Escribanías – Pensar el neoliberalismo: Christian Laval
Por: Rubén Carrillo Ruiz (traducción y presentación)
La traducción es fuente de conocimiento. Por otros idiomas pasan datos en torrente. Si uno está fuera de ese turbión quizá se distraiga el presente inmediato de los hechos. El siguiente traslado textual me llevó veinte horas. Consigno la jornada no por razones burocráticas sino por el forcejeo implícito: el tema, la historia francesa, los autores. Ahí radica parte del esfuerzo de mi versión. Es, por tanto, falible. Me guía la inteligencia de los usuarios hartos de una lectura siempre tendenciosa e insultante de los protagonistas de la vida pública. En consecuencia, nos faltan ideas y sobran falsos argumentos, insostenibles en un debate profundo, máxime cuando los conceptos se miran desde el pragmatismo ignorante de sus alcances.

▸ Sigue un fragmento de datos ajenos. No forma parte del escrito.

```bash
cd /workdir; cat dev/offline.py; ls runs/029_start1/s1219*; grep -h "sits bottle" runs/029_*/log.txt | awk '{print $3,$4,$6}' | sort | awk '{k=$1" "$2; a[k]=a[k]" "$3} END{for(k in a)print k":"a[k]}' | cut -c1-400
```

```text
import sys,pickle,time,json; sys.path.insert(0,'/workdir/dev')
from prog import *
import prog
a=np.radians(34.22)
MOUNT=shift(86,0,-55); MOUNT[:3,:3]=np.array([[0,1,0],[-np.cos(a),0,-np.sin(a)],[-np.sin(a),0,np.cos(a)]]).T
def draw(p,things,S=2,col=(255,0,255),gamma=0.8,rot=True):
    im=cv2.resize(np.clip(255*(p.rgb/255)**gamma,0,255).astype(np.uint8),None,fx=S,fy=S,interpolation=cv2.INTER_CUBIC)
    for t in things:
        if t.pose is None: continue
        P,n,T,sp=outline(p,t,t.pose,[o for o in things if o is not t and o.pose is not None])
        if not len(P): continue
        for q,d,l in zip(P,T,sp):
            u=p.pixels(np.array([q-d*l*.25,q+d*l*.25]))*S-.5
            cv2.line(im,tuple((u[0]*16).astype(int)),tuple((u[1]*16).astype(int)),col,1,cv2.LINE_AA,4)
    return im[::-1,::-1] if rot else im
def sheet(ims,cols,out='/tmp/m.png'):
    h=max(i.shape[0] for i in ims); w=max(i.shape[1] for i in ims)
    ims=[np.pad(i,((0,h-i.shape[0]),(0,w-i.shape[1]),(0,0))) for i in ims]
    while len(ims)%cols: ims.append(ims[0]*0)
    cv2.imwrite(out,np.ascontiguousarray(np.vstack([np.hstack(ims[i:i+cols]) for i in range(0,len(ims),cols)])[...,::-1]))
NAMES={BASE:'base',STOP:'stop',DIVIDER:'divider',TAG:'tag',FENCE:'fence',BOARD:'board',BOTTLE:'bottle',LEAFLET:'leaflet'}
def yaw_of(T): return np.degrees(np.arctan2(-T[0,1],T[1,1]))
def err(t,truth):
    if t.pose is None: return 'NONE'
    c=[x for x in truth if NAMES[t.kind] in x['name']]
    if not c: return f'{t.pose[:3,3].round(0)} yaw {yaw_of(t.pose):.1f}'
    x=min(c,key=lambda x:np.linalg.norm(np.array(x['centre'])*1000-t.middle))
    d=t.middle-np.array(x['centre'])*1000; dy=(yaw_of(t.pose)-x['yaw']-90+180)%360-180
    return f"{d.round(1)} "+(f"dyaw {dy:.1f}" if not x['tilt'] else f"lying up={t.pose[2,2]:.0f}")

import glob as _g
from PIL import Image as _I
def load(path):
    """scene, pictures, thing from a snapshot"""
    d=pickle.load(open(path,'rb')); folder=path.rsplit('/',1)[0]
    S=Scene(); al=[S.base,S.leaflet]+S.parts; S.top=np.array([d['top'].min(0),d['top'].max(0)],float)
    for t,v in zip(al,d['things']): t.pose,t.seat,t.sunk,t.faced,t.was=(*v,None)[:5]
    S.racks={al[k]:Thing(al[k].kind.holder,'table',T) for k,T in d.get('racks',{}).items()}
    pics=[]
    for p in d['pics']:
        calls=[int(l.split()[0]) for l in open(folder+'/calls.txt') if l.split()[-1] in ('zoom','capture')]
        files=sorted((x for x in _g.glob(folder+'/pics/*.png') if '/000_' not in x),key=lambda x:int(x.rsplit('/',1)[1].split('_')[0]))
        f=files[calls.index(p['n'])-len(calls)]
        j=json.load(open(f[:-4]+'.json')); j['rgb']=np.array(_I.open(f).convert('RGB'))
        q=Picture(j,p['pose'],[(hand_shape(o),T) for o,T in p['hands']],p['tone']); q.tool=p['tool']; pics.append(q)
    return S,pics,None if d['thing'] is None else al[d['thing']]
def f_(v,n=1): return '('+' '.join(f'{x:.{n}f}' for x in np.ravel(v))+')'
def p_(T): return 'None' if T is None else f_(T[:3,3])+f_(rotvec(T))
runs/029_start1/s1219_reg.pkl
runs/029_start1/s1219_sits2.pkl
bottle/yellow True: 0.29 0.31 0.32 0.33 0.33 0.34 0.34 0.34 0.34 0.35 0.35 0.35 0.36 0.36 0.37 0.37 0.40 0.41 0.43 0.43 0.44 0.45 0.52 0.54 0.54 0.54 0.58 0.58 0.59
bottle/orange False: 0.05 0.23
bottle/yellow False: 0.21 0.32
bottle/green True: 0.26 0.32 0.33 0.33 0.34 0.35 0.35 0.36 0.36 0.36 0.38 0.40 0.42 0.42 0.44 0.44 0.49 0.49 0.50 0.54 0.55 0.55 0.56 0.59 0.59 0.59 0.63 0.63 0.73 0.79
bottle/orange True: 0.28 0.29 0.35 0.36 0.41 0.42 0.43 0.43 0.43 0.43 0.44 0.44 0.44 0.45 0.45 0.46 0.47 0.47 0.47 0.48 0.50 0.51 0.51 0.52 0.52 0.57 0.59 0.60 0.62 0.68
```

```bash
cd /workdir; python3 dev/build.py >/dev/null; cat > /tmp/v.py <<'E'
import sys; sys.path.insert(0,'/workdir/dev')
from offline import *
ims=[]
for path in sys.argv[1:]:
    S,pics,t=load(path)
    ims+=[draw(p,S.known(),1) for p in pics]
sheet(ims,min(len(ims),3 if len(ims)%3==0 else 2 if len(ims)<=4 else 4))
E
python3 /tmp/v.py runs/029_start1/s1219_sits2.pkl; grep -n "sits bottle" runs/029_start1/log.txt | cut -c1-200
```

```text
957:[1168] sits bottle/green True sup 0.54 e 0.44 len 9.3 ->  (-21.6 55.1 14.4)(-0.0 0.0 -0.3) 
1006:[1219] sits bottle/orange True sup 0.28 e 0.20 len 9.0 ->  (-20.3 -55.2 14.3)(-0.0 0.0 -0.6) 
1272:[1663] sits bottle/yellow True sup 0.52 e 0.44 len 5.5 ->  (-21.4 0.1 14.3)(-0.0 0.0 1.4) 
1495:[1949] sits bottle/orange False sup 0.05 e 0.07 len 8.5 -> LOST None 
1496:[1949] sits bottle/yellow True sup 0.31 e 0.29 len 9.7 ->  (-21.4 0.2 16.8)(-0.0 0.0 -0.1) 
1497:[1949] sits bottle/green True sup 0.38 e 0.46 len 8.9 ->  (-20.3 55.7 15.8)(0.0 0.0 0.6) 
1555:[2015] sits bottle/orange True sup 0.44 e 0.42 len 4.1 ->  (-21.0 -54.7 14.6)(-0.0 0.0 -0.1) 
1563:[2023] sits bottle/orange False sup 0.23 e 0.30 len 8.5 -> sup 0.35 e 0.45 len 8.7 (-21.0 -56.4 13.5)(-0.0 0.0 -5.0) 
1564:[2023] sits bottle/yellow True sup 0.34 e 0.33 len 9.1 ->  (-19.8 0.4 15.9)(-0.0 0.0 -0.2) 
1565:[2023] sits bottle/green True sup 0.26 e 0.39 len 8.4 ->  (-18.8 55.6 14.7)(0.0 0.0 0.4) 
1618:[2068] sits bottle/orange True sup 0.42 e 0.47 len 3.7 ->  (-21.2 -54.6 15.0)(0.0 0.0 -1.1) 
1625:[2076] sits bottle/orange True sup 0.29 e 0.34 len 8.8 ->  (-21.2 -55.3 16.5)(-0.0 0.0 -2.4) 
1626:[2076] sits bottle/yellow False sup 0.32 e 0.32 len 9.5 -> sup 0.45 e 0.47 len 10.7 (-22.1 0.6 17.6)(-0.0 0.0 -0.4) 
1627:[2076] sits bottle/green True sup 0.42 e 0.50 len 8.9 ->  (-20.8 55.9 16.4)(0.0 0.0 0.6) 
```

No existe nada más urgente que incluir los alcances de la hegemonía dominada por las ideas y políticas infiltradas por el neoliberalismo en los países occidentales. Cierto, quienes se niegan aún a practicar «la economía de mercado», alias capitalismo, en el horizonte definitivo de la humanidad cometen, como dijo Friedrich Hayek, «el error de la razón más peligroso» si no se pone en la hoguera al exiliado del «círculo de la razón para que no dañe al orden justo del mundo libre». Evidente, con tal carencia de sentido son incapaces de pesar políticamente y parecen sólo caer a menudo en un “antiliberalismo mágico” —lo que no está quizá sin ensayo con su impotencia política relativa. Entonces, no se puede impedir pensar la necesidad de satisfacer sin desviar el curso de las cosas: son necesarias nuevas armas teóricas para luchar contra el peso de las evidencias y la fuerza de los poderes personificados. La paradoja es que los análisis renovaron profundamente el enfoque del fenómeno neoliberal sin que los movimientos sociales e intelectuales hayan sacado las conclusiones. Las cosas están, quizá, cambiando.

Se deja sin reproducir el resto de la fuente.